デイリーコメント – 米経済指標がハト派的なFRB利下げ観測を裏付け、米ドル下落

投稿日: 2025年12月4日20時28分(JST)投稿. 詳細を読む JP Blog

• ADP雇用者数は、11月の米民間雇用者数3.2万人減少を示す
• 12月FRB利下げ観測が依然として高く、米ドルは下落
• S&Pグローバル社の英総合PMI改定値が上方修正、ポンド上昇
• FRB利下げ観測の高まりで米株式は上昇、ゴールドは調整局面を継続

昨日の米経済指標が12月FRB利下げ論を裏付ける

米ドルは昨日、主要通貨すべてに対して下落し、特にポンドに対して最も大きく下落しました。本日の米ドルは安定傾向にあるようで、豪ドルに対してのみ依然として下落しています。

昨日、米ドルは各種米経済指標の発表を前に軟調に推移しており、ADP雇用者数が予想を下回る結果だったため、これがトレーダーにショートポジションを維持させたようです。この報告によると、11月は5千人増の予想に反し、民間企業が3万2千人の雇用を削減しており、特に中小企業が最も大きな打撃を受けたことが明らかになりました。

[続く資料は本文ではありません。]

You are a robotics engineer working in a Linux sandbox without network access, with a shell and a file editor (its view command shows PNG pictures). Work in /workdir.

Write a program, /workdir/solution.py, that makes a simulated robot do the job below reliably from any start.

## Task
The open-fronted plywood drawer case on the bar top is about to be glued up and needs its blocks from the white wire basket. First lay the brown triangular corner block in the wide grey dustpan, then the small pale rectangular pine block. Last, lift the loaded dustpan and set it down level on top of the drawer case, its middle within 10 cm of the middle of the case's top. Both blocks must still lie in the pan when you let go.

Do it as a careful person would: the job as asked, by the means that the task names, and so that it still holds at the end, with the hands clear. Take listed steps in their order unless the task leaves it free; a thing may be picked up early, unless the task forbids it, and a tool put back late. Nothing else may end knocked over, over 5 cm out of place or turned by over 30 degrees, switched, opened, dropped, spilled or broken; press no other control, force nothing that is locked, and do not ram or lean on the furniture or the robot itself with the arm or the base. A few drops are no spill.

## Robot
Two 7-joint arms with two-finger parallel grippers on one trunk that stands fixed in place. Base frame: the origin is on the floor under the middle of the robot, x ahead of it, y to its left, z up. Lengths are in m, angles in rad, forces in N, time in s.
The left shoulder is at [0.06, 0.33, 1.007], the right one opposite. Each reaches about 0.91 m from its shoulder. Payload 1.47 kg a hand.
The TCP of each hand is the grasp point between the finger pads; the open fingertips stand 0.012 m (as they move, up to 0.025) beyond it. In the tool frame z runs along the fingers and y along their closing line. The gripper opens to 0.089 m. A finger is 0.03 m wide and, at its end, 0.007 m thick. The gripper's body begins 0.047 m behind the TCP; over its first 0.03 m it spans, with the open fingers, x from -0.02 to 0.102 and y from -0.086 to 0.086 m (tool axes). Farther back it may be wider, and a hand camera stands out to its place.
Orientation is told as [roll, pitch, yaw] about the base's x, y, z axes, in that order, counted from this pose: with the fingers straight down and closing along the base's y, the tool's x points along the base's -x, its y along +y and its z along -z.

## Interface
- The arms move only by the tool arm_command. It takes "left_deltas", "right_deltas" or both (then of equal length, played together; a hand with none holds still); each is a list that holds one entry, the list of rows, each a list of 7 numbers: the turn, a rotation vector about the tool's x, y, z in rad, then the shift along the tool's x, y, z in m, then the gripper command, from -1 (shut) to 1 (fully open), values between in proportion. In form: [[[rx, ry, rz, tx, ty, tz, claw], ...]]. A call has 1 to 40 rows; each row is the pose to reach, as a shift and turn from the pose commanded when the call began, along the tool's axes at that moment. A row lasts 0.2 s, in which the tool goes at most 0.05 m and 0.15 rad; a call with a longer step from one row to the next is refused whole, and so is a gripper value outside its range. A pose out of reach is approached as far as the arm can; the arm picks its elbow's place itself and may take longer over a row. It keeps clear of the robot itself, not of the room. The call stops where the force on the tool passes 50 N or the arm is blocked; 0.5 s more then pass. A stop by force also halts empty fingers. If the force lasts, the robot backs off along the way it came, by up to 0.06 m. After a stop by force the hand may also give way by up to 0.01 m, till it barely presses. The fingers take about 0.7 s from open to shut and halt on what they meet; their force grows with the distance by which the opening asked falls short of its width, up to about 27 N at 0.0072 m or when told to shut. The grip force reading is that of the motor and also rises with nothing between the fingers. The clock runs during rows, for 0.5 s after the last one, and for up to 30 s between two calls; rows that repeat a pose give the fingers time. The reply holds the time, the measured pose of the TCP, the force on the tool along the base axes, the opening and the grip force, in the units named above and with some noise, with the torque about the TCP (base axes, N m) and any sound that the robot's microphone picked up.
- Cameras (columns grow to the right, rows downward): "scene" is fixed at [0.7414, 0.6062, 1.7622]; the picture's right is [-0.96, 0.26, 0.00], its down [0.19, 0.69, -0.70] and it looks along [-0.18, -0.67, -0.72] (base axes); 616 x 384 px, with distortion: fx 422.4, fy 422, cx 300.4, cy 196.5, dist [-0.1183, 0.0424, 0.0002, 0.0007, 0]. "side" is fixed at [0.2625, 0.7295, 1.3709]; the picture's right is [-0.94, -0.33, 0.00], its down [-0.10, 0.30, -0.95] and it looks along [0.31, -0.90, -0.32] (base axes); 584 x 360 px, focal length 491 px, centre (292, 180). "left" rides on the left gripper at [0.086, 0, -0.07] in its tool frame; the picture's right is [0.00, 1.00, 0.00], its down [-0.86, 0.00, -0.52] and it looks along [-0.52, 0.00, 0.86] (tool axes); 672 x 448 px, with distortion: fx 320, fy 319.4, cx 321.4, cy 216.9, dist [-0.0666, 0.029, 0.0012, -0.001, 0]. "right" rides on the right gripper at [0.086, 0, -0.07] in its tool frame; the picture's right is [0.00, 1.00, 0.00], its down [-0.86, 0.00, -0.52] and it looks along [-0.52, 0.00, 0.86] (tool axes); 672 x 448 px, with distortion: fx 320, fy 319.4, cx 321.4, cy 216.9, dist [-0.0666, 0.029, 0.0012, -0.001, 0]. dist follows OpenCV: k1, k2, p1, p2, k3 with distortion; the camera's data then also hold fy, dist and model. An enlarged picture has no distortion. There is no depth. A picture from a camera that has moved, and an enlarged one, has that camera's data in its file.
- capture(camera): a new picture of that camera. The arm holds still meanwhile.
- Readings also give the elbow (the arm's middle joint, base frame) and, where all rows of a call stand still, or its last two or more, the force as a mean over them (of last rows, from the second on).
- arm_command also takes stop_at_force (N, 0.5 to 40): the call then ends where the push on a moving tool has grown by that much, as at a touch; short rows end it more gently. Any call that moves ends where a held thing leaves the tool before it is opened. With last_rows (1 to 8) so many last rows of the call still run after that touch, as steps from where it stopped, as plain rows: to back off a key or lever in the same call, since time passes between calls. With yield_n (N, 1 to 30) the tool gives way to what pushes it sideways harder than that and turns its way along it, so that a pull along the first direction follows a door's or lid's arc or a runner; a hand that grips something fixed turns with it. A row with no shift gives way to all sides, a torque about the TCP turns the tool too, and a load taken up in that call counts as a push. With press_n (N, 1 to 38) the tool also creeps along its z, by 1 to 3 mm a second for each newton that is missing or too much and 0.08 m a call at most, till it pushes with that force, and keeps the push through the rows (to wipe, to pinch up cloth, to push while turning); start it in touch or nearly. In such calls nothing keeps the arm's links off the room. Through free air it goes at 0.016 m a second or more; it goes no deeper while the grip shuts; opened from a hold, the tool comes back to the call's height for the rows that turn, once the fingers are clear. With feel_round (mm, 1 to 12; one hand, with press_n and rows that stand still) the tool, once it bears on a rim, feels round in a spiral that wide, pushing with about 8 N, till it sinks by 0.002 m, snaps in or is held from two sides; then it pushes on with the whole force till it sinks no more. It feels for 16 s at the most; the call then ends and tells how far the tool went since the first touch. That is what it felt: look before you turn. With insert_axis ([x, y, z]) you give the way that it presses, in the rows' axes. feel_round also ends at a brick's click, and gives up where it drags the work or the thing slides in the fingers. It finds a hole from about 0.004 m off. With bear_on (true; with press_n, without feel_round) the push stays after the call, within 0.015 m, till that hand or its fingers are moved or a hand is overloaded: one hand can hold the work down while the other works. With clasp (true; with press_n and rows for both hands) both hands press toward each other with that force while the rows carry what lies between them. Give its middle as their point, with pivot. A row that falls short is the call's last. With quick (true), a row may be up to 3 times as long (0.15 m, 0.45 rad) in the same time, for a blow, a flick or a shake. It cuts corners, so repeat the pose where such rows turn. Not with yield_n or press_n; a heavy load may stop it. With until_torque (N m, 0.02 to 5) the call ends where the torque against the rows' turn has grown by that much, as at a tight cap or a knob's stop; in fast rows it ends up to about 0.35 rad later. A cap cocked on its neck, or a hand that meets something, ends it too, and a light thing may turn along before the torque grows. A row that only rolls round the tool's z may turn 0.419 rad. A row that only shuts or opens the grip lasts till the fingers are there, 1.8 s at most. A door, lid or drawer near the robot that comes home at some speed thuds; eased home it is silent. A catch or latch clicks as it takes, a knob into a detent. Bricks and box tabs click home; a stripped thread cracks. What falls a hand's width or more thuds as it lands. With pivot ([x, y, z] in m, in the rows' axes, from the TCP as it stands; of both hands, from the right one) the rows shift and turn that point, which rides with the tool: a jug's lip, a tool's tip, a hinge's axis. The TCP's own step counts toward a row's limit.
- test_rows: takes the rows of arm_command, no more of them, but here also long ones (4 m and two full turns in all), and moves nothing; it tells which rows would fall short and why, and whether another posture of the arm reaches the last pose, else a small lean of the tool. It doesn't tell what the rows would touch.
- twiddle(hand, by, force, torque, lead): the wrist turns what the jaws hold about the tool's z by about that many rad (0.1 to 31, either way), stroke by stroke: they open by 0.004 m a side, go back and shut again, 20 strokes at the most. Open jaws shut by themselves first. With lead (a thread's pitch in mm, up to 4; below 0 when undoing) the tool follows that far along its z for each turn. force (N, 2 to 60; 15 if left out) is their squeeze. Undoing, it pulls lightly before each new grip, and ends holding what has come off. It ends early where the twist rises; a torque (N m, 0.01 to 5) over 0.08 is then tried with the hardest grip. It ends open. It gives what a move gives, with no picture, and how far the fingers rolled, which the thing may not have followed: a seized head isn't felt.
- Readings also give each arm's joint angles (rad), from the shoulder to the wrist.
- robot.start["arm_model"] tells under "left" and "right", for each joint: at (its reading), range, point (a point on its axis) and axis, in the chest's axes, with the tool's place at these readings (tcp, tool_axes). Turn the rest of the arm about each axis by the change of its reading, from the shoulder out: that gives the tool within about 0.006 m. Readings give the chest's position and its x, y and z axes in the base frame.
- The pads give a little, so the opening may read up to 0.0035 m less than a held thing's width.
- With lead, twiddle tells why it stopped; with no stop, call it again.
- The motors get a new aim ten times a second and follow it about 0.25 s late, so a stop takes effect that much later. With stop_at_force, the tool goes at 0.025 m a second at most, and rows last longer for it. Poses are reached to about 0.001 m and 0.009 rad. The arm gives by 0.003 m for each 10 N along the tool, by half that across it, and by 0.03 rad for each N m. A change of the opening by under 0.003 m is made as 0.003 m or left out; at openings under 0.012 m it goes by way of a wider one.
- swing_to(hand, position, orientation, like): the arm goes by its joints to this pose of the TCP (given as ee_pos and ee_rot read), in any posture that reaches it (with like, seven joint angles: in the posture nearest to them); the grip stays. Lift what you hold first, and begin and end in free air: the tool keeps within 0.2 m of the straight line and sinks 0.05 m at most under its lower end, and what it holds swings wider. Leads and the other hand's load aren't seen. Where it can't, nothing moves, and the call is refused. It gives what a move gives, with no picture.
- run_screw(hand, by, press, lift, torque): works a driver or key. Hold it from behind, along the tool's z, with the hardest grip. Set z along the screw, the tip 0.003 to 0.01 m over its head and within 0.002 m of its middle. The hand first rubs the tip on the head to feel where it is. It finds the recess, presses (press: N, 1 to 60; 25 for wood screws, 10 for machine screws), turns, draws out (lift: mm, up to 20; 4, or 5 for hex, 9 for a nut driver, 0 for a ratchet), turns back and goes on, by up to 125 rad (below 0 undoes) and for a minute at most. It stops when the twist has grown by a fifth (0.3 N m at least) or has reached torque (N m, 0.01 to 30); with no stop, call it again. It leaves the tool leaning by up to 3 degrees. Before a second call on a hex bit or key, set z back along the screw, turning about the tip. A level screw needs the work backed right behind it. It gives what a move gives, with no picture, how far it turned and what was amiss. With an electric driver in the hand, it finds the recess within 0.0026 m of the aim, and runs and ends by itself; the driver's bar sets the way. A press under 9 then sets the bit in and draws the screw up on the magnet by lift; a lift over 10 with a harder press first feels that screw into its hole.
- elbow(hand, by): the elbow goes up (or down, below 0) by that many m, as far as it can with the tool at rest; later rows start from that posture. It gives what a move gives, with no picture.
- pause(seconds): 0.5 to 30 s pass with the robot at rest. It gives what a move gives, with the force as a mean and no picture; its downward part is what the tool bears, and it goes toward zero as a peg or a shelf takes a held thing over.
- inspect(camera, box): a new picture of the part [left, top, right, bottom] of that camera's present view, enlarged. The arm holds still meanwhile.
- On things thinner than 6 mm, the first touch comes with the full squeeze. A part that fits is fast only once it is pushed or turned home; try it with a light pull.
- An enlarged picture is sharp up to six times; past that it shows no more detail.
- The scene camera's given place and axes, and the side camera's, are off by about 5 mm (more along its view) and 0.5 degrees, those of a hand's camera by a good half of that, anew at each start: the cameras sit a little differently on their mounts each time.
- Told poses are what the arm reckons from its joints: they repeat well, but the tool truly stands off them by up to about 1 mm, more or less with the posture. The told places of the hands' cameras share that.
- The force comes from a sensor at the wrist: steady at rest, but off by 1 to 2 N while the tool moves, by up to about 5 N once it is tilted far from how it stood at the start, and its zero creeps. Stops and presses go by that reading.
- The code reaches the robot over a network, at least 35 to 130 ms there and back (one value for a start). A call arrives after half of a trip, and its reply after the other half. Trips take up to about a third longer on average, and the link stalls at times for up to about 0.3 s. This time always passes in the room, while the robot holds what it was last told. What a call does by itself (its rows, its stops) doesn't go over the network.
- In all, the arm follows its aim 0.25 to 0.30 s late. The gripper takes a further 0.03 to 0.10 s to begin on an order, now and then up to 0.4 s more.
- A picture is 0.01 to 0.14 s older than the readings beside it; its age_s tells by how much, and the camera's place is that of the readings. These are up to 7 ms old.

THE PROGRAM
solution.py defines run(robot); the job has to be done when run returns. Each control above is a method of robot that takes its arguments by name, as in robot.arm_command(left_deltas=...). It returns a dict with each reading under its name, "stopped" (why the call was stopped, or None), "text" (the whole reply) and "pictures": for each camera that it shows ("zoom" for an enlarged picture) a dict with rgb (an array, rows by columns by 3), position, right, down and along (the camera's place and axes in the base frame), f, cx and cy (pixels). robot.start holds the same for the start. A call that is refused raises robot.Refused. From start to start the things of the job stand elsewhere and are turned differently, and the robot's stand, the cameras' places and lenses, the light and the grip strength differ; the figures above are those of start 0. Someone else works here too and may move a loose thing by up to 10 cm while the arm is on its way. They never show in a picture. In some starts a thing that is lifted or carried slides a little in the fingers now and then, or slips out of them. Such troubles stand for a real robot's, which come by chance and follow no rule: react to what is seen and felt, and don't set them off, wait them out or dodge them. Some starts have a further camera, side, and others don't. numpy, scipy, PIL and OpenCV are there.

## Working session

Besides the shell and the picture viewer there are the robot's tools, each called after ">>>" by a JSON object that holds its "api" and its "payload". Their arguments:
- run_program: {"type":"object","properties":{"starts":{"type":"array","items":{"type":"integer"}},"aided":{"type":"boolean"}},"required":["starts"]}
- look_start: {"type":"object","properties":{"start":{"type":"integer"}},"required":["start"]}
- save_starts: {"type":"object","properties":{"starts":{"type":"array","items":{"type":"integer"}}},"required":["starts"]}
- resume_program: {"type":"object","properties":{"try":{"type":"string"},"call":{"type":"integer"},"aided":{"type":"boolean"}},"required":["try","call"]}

しかし、この予想外の下振れは十分なサプライズとはなりませんでした。これは恐らく、FF金利先物がFRBの今後の利下げ方針に関する予想に大きな変化を示さなかったからも裏付けられるでしょう。そもそも、週次ベースのADPデータに注目していた人々は、月次値で下振れリスクがあることをすでに認識していました。

12月のFRB利下げ確率は約85%のままで、投資家は引き続き、2026年内にほぼ3回の0.25%追加利下げを織り込んでいます。こうした見方が揺らがなかったもう一つの理由として、11月の米ISM非製造業PMIが改善したことも挙げられます。とはいえ、予想以上に低下した支払い価格サブインデックスは、FRBが来週のFOMC会合で比較的ハト派スタンスを維持し、想定されている利下げに踏み切ることを後押しする可能性があるかもしれません。

ポンドはS&Pグローバル社の英総合PMI改定値を受け上昇も、限定的か

ポンドは米ドル安の恩恵を最も享受した通貨で、ポンド/ドルは1%を超えて上昇しました。おそらく、S&Pグローバル社が発表した、11月の英総合PMI改定値が上方修正されたことも、この通貨ペアに一段の追い風を与えたのでしょう。

しかし、イングランド銀行が次回会合で0.25%の利下げを行うことはすでに完全に織り込まれており、来年についてもほぼ2回の0.25%追加利下げが織り込まれていいます。そのため、ポンドのさらなる回復は限定的となる公算が大きく、特にユーロに対してはなおさらです。

ECBはこれ以上の追加利下げは実施しないと見込まれており、ECBとイングランド銀行の金融政策見通しの違いがユーロにとって好材料となる可能性があります。さらに、ウクライナとロシアの戦争終結の可能性に対する楽観論からも、ユーロは恩恵を享受しているかもしれません。

ロシアは昨日、プーチン大統領が米国からの提案を一部受け入れたと発表し、他の提案には拒否したものの、合意に達するまで必要なだけ何度でも交渉する意思を示しました。

米株価は上昇、ゴールドは米ドル安の恩恵を受けられず

米株式市場では、主要3指数すべてが上昇し、本日の米先物は寄り付きが高くなることを示しています。おそらくこれは今後のFRBの方針について、市場がハト派的に解釈していることを反映しているのでしょう。ただし、株価バリュエーションが依然として割高なことから、下振れリスクは顕著なままです。

例えば、FRBが確かに来週0.25%利下げを実施するかもしれませんが、ドットプロットでは来年の利下げは2回だけと示されるかもしれません。これは、将来キャッシュフローを割引いて評価される高成長企業の現在価値に重しとなる可能性があるため、株式にとってはマイナス要因となり得るかもしれません。

奇妙なことに、ゴールドトレーダーは米ドル安を活かす動きを見せず、ゴールドは本日で3日連続の調整局面となっています。いずれにせよ、FRB利下げ観測が再びゴールドの追い風となるのは時間の問題かもしれません。というのも、最近のゴールド相場は反応が遅れる傾向にあるからです。この調整局面がさらに悪化するには、来週FRBが予想よりもハト派的でない姿勢を示す必要があるでしょう。